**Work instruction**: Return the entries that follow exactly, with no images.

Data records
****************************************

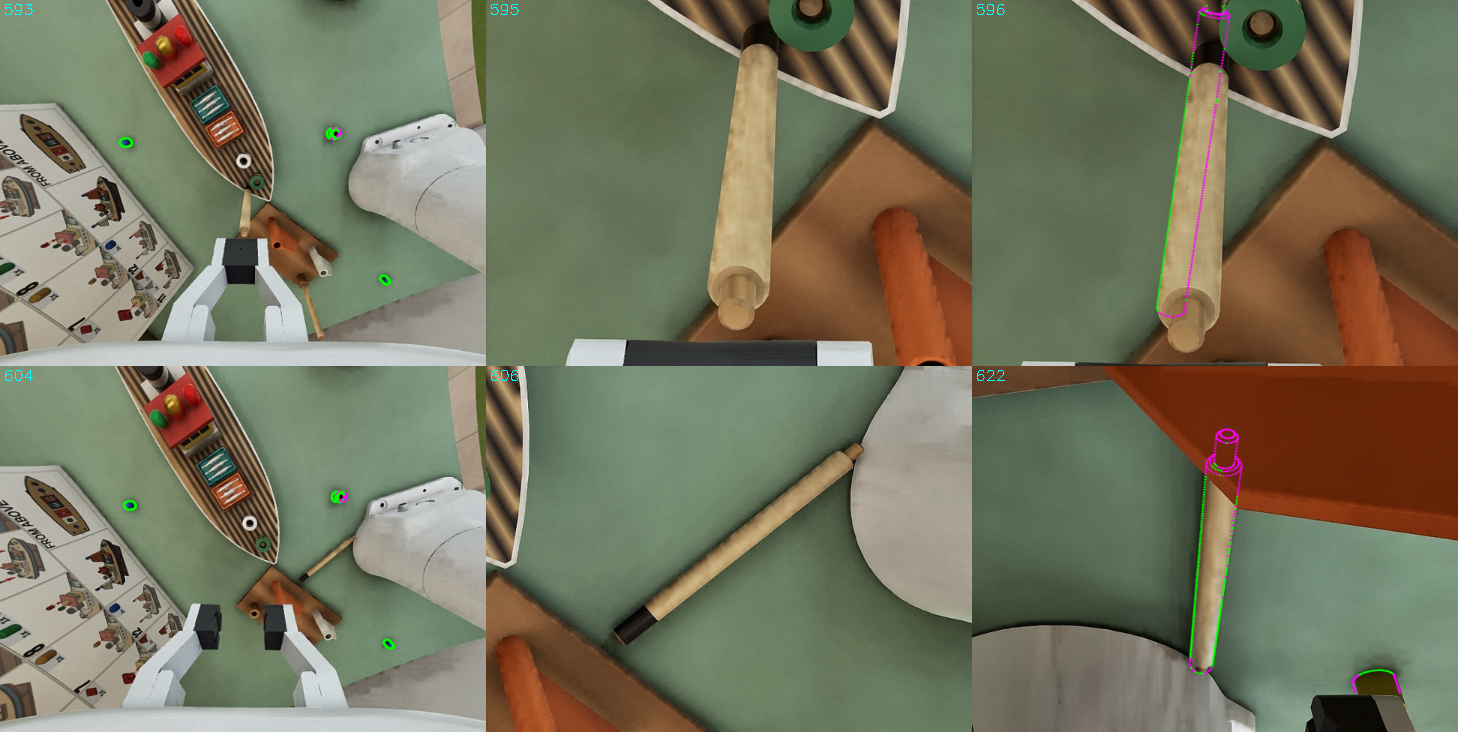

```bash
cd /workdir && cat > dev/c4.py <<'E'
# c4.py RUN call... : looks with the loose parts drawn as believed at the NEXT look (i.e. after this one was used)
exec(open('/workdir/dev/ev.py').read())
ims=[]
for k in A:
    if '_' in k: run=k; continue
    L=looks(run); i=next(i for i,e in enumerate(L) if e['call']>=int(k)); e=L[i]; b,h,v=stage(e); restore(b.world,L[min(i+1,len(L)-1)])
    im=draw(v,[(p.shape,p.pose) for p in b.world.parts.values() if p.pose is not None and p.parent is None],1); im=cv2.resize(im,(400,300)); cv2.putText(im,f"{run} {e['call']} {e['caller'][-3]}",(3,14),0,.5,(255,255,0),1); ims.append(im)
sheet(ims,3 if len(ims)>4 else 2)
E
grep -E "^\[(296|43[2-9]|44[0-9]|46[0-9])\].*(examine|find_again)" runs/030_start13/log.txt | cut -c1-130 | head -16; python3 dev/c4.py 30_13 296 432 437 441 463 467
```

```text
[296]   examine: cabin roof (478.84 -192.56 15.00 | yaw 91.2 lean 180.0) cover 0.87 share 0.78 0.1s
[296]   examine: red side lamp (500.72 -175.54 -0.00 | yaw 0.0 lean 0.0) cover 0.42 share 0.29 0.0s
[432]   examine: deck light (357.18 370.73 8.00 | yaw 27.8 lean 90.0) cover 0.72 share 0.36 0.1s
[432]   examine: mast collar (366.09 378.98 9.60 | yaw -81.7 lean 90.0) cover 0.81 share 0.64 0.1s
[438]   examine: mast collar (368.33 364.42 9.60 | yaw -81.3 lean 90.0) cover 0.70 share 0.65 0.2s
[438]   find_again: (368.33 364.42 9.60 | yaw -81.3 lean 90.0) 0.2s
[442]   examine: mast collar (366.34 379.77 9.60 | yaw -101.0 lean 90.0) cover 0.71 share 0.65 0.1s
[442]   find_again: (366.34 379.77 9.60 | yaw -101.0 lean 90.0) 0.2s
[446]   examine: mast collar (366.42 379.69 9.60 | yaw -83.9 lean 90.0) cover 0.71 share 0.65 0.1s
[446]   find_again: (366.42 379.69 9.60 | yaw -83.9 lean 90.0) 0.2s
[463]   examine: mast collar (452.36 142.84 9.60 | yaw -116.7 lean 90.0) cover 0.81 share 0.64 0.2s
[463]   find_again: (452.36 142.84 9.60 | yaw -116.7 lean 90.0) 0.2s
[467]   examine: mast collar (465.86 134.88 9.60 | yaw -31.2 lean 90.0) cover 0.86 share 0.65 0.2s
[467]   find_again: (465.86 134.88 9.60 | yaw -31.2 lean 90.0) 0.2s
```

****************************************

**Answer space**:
```bash
cd /workdir && cat > dev/c4.py <<'E'
# c4.py RUN call... : looks with the loose parts drawn as believed at the NEXT look (i.e. after this one was used)
exec(open('/workdir/dev/ev.py').read())
ims=[]
for k in A:
    if '_' in k: run=k; continue
    L=looks(run); i=next(i for i,e in enumerate(L) if e['call']>=int(k)); e=L[i]; b,h,v=stage(e); restore(b.world,L[min(i+1,len(L)-1)])
    im=draw(v,[(p.shape,p.pose) for p in b.world.parts.values() if p.pose is not None and p.parent is None],1); im=cv2.resize(im,(400,300)); cv2.putText(im,f"{run} {e['call']} {e['caller'][-3]}",(3,14),0,.5,(255,255,0),1); ims.append(im)
sheet(ims,3 if len(ims)>4 else 2)
E
grep -E "^\[(296|43[2-9]|44[0-9]|46[0-9])\].*(examine|find_again)" runs/030_start13/log.txt | cut -c1-130 | head -16; python3 dev/c4.py 30_13 296 432 437 441 463 467
```

```text
[296]   examine: cabin roof (478.84 -192.56 15.00 | yaw 91.2 lean 180.0) cover 0.87 share 0.78 0.1s
[296]   examine: red side lamp (500.72 -175.54 -0.00 | yaw 0.0 lean 0.0) cover 0.42 share 0.29 0.0s
[432]   examine: deck light (357.18 370.73 8.00 | yaw 27.8 lean 90.0) cover 0.72 share 0.36 0.1s
[432]   examine: mast collar (366.09 378.98 9.60 | yaw -81.7 lean 90.0) cover 0.81 share 0.64 0.1s
[438]   examine: mast collar (368.33 364.42 9.60 | yaw -81.3 lean 90.0) cover 0.70 share 0.65 0.2s
[438]   find_again: (368.33 364.42 9.60 | yaw -81.3 lean 90.0) 0.2s
[442]   examine: mast collar (366.34 379.77 9.60 | yaw -101.0 lean 90.0) cover 0.71 share 0.65 0.1s
[442]   find_again: (366.34 379.77 9.60 | yaw -101.0 lean 90.0) 0.2s
[446]   examine: mast collar (366.42 379.69 9.60 | yaw -83.9 lean 90.0) cover 0.71 share 0.65 0.1s
[446]   find_again: (366.42 379.69 9.60 | yaw -83.9 lean 90.0) 0.2s
[463]   examine: mast collar (452.36 142.84 9.60 | yaw -116.7 lean 90.0) cover 0.81 share 0.64 0.2s
[463]   find_again: (452.36 142.84 9.60 | yaw -116.7 lean 90.0) 0.2s
[467]   examine: mast collar (465.86 134.88 9.60 | yaw -31.2 lean 90.0) cover 0.86 share 0.65 0.2s
[467]   find_again: (465.86 134.88 9.60 | yaw -31.2 lean 90.0) 0.2s
```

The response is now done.